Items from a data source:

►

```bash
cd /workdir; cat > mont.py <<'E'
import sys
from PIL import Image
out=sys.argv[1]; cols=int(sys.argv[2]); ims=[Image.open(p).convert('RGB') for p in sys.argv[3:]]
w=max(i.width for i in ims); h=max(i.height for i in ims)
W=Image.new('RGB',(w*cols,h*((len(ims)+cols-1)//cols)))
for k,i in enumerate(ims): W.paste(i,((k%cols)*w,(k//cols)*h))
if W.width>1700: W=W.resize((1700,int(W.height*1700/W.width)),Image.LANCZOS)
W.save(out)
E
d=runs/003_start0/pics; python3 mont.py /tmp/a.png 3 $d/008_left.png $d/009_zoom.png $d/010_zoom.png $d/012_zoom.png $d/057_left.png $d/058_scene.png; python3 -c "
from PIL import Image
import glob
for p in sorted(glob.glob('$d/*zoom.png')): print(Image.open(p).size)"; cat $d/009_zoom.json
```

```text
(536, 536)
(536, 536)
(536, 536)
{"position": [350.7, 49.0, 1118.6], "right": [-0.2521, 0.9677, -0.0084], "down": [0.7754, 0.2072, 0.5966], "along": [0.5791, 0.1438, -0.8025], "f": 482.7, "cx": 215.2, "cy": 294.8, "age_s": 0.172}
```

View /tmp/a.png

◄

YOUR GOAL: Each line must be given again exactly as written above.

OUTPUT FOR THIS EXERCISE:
```bash
cd /workdir; cat > mont.py <<'E'
import sys
from PIL import Image
out=sys.argv[1]; cols=int(sys.argv[2]); ims=[Image.open(p).convert('RGB') for p in sys.argv[3:]]
w=max(i.width for i in ims); h=max(i.height for i in ims)
W=Image.new('RGB',(w*cols,h*((len(ims)+cols-1)//cols)))
for k,i in enumerate(ims): W.paste(i,((k%cols)*w,(k//cols)*h))
if W.width>1700: W=W.resize((1700,int(W.height*1700/W.width)),Image.LANCZOS)
W.save(out)
E
d=runs/003_start0/pics; python3 mont.py /tmp/a.png 3 $d/008_left.png $d/009_zoom.png $d/010_zoom.png $d/012_zoom.png $d/057_left.png $d/058_scene.png; python3 -c "
from PIL import Image
import glob
for p in sorted(glob.glob('$d/*zoom.png')): print(Image.open(p).size)"; cat $d/009_zoom.json
```

```text
(536, 536)
(536, 536)
(536, 536)
{"position": [350.7, 49.0, 1118.6], "right": [-0.2521, 0.9677, -0.0084], "down": [0.7754, 0.2072, 0.5966], "along": [0.5791, 0.1438, -0.8025], "f": 482.7, "cx": 215.2, "cy": 294.8, "age_s": 0.172}
```

View /tmp/a.png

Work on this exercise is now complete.